Syed, 41, hopes to continue his Georgetown education and eventually go to law school.

After spending 23 years in prison, he walked out of a Baltimore courthouse in September after a judge overturned his conviction for the 1999 murder of high school student Hae Min Lee, Syed's ex-girlfriend.

Baltimore Circuit Court Judge Melissa Phinn ordered his release at the behest of prosecutors who said they had recently uncovered new evidence.

Prosecutors said a reinvestigation of the case revealed evidence regarding the possible involvement of two alternate suspects. The two suspects may have been involved individually or together, the state's attorney's office said.

The suspects were known persons at the time of the original investigation and were not properly ruled out nor disclosed to the defense, prosecutors said.

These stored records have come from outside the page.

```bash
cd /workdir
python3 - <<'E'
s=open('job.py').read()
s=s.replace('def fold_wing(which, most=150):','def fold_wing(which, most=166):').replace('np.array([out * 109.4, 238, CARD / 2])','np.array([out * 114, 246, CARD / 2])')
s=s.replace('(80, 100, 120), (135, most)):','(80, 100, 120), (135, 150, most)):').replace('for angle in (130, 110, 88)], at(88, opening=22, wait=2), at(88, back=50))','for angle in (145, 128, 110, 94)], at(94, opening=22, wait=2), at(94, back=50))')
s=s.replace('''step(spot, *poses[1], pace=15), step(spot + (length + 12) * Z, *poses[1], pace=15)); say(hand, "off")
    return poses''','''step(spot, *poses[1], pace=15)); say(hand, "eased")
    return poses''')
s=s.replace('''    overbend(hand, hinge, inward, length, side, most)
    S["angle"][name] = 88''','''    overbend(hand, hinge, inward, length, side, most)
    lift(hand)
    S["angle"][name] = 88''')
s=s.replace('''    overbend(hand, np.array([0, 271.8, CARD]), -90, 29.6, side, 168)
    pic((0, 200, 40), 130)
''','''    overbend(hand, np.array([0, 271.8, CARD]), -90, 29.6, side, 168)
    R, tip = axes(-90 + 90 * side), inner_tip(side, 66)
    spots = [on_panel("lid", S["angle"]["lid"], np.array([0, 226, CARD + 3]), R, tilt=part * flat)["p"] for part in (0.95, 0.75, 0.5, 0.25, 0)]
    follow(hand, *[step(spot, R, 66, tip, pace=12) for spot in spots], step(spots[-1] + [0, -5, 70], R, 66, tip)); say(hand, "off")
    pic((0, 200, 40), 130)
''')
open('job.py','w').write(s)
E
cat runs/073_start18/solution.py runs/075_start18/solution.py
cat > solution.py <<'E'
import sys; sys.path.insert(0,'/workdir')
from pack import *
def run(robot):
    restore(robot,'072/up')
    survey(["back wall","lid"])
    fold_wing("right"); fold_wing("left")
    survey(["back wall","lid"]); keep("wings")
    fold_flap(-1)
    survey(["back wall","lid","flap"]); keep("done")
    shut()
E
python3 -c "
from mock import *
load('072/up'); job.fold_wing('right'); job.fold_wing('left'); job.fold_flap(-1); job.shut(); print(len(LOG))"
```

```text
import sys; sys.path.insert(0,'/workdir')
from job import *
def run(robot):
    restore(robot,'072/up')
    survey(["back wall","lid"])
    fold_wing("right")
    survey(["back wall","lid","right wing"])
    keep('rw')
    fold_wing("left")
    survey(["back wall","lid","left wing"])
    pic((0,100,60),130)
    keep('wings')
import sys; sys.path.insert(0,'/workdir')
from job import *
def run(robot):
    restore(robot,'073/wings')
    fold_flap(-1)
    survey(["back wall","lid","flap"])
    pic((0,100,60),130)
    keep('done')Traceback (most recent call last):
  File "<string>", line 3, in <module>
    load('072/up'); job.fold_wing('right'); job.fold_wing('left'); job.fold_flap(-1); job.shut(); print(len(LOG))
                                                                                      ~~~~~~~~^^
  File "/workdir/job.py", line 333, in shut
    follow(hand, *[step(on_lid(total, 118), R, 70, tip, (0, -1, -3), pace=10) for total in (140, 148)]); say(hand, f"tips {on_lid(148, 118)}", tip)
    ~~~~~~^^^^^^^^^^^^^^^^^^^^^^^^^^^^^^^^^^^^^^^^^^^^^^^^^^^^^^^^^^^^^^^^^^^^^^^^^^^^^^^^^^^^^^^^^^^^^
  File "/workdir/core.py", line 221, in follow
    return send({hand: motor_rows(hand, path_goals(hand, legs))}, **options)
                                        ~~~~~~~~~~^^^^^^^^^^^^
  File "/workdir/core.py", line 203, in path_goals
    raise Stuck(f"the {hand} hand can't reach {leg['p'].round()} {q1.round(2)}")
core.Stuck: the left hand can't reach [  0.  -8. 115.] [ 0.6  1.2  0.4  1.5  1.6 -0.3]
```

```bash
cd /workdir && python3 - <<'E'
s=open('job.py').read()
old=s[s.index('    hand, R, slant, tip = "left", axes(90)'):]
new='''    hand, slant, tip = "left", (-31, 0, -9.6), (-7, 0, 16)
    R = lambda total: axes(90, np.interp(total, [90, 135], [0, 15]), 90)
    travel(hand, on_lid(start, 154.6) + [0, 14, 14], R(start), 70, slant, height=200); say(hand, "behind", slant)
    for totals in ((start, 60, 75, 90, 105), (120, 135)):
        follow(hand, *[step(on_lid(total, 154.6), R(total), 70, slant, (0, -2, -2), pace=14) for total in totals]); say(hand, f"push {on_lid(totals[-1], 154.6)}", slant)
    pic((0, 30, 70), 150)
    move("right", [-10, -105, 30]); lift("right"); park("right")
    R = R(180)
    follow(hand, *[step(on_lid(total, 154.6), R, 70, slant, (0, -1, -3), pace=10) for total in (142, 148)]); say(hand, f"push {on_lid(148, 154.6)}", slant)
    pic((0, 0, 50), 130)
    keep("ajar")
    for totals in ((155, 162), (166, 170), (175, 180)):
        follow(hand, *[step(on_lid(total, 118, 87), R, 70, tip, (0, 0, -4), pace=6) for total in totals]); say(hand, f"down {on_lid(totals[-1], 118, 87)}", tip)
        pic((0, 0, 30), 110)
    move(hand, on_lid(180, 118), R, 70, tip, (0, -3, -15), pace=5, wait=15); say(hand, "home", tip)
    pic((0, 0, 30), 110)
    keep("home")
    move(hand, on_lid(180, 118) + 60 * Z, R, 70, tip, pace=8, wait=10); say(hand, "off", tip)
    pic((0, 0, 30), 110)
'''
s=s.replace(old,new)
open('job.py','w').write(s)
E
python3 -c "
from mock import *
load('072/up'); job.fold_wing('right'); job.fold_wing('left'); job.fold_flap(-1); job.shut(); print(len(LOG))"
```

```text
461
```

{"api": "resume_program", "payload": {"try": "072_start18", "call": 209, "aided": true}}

Baltimore State's Attorney Marilyn Mosby's office also cited new results from DNA testing that was conducted using a more modern technique than when evidence in the case was first tested. The recent testing excluded Syed as a suspect, prosecutors said.

Syed always maintained his innocence. His case captured the attention of millions in 2014 when the debut season of "Serial" focused on Lee's killing and raised doubts about some of the evidence prosecutors had used. The program shattered podcast-streaming and downloading records.